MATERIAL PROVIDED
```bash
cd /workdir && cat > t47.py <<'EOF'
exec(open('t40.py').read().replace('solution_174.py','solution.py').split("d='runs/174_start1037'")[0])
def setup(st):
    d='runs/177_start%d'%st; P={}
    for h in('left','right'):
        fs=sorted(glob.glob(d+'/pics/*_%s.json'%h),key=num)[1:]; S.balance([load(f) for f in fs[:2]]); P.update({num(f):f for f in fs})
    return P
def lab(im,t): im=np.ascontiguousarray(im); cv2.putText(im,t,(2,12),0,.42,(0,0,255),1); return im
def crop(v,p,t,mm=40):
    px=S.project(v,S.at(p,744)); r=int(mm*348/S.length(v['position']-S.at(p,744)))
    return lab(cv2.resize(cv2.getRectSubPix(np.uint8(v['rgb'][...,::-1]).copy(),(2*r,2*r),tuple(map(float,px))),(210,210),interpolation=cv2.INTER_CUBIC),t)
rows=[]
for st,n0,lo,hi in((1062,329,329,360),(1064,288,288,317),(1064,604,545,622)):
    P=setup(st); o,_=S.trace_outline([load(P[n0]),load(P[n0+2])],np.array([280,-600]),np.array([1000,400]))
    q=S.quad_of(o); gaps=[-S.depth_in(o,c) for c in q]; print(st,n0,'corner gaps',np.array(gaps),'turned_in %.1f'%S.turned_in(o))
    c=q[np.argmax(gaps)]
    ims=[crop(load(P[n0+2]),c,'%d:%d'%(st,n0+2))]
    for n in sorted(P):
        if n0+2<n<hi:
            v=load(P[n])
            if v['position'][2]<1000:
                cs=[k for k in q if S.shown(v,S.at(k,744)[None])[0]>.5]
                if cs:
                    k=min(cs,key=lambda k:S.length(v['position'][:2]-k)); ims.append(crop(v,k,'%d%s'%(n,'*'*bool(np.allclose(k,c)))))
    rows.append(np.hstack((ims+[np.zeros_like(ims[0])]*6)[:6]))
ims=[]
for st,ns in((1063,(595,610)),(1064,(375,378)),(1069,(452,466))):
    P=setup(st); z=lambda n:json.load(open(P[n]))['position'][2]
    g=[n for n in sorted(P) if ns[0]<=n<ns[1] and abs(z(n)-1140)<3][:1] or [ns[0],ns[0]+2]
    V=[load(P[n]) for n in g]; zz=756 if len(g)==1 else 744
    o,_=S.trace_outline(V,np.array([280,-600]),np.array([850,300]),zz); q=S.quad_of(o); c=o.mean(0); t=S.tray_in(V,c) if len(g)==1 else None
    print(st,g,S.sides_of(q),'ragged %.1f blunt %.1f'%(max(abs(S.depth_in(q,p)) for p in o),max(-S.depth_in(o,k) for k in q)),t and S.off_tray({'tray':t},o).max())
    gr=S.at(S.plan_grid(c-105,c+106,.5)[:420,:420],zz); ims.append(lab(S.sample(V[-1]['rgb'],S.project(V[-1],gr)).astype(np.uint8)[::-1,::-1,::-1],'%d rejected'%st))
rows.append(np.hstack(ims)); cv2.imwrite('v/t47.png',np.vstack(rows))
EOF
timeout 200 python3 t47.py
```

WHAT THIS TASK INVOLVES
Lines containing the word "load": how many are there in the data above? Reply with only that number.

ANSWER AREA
6